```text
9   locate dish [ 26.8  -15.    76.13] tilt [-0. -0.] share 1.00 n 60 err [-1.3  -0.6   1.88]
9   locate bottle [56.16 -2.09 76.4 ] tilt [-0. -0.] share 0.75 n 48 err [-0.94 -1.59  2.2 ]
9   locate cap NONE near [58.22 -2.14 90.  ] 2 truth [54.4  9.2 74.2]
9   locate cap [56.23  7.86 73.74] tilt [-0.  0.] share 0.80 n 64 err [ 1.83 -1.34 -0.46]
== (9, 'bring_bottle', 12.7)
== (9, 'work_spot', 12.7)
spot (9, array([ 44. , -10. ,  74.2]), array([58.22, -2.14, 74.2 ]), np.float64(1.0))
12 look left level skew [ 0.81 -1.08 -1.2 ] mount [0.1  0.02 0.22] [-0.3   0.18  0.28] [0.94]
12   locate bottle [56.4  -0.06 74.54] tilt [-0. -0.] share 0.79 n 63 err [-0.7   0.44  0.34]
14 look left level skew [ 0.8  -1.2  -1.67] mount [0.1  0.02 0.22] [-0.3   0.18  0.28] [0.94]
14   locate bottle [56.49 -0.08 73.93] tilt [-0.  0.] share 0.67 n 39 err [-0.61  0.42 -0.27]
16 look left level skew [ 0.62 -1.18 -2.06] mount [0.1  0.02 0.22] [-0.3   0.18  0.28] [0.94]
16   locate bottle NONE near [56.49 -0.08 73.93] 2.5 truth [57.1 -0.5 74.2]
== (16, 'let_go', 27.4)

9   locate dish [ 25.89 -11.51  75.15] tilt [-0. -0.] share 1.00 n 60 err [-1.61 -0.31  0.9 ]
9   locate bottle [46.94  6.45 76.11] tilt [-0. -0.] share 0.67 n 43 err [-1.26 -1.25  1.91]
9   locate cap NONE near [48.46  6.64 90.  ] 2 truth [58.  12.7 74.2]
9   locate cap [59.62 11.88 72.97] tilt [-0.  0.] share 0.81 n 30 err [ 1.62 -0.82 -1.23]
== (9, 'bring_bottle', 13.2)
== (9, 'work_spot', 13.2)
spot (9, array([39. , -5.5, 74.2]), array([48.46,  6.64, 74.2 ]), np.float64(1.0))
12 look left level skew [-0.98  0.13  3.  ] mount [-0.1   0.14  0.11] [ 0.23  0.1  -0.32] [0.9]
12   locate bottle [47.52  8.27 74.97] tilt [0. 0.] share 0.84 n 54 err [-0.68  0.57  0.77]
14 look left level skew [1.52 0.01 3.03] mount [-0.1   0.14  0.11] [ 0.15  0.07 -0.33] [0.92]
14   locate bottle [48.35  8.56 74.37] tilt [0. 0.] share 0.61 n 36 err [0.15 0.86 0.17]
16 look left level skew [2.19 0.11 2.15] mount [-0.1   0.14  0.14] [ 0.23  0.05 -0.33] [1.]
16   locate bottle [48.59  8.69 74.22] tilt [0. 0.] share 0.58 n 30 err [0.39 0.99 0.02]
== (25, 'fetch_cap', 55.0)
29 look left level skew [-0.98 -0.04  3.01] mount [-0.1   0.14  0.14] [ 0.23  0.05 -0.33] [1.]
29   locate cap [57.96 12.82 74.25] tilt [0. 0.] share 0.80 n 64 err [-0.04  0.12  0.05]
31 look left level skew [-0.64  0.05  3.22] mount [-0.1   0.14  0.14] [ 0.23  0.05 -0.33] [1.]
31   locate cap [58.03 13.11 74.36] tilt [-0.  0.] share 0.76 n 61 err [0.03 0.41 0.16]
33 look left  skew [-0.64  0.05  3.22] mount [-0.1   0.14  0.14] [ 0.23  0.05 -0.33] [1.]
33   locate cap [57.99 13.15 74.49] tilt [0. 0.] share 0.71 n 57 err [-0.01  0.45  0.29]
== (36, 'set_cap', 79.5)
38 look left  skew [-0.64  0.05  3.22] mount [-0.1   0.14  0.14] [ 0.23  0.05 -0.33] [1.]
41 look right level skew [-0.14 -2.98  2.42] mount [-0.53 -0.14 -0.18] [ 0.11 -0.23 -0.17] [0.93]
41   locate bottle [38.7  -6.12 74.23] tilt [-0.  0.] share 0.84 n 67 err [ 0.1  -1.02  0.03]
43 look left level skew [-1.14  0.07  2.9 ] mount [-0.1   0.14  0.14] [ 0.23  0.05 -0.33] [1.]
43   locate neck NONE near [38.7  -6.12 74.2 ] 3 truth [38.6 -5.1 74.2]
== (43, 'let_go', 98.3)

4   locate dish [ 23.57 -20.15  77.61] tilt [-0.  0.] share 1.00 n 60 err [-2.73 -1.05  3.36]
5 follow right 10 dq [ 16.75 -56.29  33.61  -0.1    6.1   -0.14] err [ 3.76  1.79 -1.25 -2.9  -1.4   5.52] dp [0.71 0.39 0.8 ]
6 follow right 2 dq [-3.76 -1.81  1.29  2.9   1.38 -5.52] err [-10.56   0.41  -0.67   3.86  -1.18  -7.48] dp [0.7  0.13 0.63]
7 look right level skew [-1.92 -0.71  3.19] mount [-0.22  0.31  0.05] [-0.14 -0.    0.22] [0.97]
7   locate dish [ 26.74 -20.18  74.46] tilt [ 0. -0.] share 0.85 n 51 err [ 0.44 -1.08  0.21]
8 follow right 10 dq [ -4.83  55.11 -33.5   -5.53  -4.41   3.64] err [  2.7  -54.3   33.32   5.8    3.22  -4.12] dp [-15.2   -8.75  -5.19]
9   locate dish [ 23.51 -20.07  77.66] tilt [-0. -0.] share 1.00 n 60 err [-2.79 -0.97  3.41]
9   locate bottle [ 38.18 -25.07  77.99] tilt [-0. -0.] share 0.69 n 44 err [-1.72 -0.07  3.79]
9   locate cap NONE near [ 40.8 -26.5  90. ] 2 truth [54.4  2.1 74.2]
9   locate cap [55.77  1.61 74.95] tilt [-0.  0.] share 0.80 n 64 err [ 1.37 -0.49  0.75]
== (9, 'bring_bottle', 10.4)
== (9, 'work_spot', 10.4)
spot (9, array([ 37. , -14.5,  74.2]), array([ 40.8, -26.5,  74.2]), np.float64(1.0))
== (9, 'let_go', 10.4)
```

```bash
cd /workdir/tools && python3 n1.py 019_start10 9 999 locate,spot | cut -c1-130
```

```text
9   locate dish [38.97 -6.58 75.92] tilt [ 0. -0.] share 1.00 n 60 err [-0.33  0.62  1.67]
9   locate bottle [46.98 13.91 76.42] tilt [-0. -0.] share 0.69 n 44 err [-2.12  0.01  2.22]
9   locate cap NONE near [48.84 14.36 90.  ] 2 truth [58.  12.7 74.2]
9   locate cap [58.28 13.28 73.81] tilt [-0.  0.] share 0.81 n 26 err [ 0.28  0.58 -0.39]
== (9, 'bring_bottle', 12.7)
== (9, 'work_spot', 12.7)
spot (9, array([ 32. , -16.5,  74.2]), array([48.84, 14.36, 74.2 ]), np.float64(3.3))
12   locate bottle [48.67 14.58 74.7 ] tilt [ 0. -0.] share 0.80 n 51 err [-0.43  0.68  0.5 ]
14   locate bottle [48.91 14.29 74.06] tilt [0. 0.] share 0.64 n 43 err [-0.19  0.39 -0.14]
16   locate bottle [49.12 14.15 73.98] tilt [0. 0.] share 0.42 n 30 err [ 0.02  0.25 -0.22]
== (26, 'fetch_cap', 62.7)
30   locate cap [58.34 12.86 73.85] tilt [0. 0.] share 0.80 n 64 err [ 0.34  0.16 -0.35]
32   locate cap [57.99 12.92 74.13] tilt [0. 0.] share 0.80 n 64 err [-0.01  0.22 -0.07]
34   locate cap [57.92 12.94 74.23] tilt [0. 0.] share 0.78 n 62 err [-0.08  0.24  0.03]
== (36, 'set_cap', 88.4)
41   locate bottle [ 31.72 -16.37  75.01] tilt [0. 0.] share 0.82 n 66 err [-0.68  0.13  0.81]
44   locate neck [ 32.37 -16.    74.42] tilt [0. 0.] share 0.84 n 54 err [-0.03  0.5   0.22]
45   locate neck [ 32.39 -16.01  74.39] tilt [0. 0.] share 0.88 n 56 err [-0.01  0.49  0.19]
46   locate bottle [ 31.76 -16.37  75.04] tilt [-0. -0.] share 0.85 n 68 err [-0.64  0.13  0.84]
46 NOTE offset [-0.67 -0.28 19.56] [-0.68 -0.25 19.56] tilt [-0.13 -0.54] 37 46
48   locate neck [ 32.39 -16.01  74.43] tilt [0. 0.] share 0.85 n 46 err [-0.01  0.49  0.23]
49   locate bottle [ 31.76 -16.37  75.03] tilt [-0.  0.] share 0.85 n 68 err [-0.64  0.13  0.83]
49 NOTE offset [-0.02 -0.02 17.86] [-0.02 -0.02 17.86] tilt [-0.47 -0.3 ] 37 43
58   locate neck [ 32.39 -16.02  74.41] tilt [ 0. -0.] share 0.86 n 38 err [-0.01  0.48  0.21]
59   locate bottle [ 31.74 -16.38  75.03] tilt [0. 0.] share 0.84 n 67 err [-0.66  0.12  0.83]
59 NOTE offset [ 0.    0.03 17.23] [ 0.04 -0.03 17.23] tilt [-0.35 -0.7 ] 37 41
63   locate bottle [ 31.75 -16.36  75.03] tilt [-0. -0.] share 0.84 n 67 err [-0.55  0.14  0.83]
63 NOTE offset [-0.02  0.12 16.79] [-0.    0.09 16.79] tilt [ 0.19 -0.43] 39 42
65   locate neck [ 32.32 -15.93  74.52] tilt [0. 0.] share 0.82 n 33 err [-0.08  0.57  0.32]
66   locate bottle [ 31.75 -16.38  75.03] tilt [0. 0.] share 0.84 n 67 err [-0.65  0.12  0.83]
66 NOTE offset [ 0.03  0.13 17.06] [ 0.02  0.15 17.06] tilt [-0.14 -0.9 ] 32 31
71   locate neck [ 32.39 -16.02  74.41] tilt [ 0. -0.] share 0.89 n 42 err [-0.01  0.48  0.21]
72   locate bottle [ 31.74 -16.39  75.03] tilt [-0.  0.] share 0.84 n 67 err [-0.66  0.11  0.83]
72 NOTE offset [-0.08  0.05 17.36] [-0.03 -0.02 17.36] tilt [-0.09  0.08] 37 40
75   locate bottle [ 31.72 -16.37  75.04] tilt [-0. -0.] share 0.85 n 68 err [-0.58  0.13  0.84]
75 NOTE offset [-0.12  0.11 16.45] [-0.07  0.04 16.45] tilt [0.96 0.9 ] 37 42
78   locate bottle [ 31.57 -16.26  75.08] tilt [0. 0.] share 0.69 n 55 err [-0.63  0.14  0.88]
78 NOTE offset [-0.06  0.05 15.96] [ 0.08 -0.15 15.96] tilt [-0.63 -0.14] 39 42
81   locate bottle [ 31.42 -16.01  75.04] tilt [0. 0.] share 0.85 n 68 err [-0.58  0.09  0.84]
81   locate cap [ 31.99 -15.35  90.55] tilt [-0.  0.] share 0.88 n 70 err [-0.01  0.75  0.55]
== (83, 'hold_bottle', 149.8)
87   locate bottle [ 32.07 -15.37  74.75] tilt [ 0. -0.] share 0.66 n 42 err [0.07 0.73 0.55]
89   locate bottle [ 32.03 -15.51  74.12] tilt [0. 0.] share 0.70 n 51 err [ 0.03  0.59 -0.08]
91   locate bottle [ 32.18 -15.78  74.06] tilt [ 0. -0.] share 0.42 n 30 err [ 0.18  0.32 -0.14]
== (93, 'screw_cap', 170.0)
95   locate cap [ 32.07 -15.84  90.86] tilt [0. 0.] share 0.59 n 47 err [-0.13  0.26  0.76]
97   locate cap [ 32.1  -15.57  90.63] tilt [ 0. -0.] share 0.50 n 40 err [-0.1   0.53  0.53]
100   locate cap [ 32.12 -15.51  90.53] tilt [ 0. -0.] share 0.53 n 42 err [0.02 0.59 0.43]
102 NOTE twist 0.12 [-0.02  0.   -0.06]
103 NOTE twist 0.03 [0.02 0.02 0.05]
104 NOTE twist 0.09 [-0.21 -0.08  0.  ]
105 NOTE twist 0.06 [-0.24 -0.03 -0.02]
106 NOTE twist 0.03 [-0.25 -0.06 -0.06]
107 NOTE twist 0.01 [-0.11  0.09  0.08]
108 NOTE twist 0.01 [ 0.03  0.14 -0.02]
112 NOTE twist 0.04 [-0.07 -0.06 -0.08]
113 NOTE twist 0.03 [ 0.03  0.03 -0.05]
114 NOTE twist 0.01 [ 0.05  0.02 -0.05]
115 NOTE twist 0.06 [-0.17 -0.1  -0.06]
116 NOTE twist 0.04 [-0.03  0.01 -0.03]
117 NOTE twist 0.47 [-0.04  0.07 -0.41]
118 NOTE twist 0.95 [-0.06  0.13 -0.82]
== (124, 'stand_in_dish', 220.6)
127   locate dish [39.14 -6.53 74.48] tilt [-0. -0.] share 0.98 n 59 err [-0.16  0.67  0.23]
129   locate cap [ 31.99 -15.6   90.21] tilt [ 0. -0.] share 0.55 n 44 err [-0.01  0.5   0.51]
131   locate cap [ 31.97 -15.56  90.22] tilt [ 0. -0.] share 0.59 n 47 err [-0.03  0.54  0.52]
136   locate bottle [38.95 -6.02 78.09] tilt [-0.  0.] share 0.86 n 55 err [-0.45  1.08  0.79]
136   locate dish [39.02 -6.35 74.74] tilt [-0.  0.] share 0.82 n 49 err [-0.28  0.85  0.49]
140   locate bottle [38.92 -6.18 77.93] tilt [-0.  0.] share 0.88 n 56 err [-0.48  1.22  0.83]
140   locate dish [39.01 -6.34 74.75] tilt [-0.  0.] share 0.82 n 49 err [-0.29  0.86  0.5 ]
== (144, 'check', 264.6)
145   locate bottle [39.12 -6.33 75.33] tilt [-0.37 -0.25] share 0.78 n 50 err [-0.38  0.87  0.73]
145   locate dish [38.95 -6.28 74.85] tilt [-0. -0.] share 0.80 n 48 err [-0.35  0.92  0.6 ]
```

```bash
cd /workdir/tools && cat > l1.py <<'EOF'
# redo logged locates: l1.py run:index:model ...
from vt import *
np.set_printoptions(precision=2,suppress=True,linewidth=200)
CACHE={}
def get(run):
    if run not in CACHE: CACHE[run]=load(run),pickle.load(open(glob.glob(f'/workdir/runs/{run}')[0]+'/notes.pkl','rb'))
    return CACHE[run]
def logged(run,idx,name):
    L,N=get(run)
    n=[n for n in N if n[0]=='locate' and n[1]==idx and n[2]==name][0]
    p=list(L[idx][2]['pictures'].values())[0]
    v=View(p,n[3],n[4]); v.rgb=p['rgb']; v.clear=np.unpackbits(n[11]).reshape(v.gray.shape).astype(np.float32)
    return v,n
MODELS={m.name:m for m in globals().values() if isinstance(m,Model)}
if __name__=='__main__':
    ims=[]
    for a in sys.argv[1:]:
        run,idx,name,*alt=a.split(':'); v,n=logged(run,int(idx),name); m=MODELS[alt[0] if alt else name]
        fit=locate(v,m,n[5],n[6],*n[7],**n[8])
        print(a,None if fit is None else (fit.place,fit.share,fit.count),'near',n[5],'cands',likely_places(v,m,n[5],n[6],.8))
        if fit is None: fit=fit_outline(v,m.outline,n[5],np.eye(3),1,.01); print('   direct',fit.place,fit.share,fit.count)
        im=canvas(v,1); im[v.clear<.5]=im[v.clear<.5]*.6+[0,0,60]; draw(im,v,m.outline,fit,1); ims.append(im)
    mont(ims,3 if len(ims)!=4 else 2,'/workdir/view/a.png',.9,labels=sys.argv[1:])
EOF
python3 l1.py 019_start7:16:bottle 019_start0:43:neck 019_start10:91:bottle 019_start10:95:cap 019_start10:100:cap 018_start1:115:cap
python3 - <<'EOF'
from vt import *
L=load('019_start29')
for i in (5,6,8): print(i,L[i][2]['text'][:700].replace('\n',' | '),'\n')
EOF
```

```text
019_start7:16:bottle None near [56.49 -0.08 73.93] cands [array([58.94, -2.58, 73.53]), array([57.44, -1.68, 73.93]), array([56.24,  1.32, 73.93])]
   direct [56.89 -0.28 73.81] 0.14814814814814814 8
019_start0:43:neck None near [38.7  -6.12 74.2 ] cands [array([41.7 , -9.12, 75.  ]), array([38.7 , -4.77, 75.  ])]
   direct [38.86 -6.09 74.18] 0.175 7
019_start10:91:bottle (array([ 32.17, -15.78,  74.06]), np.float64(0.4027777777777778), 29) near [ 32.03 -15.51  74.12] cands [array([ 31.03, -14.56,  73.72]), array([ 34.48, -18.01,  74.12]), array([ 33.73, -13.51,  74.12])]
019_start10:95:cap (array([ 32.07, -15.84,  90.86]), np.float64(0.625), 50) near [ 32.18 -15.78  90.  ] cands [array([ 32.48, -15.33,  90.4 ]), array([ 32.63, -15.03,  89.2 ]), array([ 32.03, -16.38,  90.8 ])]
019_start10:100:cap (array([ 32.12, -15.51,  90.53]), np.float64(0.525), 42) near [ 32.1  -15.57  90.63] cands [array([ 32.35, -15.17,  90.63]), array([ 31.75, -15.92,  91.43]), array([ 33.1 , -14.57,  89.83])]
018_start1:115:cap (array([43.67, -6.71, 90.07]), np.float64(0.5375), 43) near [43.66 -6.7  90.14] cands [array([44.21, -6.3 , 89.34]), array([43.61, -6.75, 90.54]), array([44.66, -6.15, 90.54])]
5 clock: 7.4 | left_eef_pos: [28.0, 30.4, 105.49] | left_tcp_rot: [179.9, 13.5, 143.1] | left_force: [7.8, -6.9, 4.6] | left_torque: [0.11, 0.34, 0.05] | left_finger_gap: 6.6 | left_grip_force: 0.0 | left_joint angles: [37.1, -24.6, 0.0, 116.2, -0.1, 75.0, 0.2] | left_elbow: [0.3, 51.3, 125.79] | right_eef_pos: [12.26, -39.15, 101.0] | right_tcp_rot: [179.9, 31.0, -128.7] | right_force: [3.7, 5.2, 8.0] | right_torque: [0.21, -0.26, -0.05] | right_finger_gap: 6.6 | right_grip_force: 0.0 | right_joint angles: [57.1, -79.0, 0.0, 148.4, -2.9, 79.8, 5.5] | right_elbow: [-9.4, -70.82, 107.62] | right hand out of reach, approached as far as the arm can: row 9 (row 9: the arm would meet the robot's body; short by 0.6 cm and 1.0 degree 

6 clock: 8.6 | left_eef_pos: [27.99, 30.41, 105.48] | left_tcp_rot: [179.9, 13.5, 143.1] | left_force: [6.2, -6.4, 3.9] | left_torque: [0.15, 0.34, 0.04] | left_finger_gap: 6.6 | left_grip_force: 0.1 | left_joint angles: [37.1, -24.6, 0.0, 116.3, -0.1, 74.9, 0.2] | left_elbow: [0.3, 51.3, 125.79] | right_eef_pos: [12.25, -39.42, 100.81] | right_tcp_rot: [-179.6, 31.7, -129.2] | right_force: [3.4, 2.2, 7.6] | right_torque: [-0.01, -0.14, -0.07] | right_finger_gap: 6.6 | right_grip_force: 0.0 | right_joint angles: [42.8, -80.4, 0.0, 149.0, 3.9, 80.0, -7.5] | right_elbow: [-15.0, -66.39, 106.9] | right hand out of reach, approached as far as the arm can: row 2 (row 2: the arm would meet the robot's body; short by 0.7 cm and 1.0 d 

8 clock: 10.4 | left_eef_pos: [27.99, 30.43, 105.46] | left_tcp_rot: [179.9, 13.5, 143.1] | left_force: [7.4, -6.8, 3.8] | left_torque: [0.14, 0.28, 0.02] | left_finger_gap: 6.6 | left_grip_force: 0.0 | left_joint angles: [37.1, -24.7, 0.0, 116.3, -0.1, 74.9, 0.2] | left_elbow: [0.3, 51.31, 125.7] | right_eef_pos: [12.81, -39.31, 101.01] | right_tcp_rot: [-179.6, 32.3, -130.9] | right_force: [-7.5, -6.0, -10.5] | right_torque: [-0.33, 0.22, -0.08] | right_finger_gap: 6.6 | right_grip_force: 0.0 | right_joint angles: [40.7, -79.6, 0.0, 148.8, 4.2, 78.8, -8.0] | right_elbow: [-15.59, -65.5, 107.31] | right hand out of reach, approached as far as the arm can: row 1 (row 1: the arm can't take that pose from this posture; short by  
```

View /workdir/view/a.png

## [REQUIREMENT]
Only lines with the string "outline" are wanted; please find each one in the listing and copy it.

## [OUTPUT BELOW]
        if fit is None: fit=fit_outline(v,m.outline,n[5],np.eye(3),1,.01); print('   direct',fit.place,fit.share,fit.count)
        im=canvas(v,1); im[v.clear<.5]=im[v.clear<.5]*.6+[0,0,60]; draw(im,v,m.outline,fit,1); ims.append(im)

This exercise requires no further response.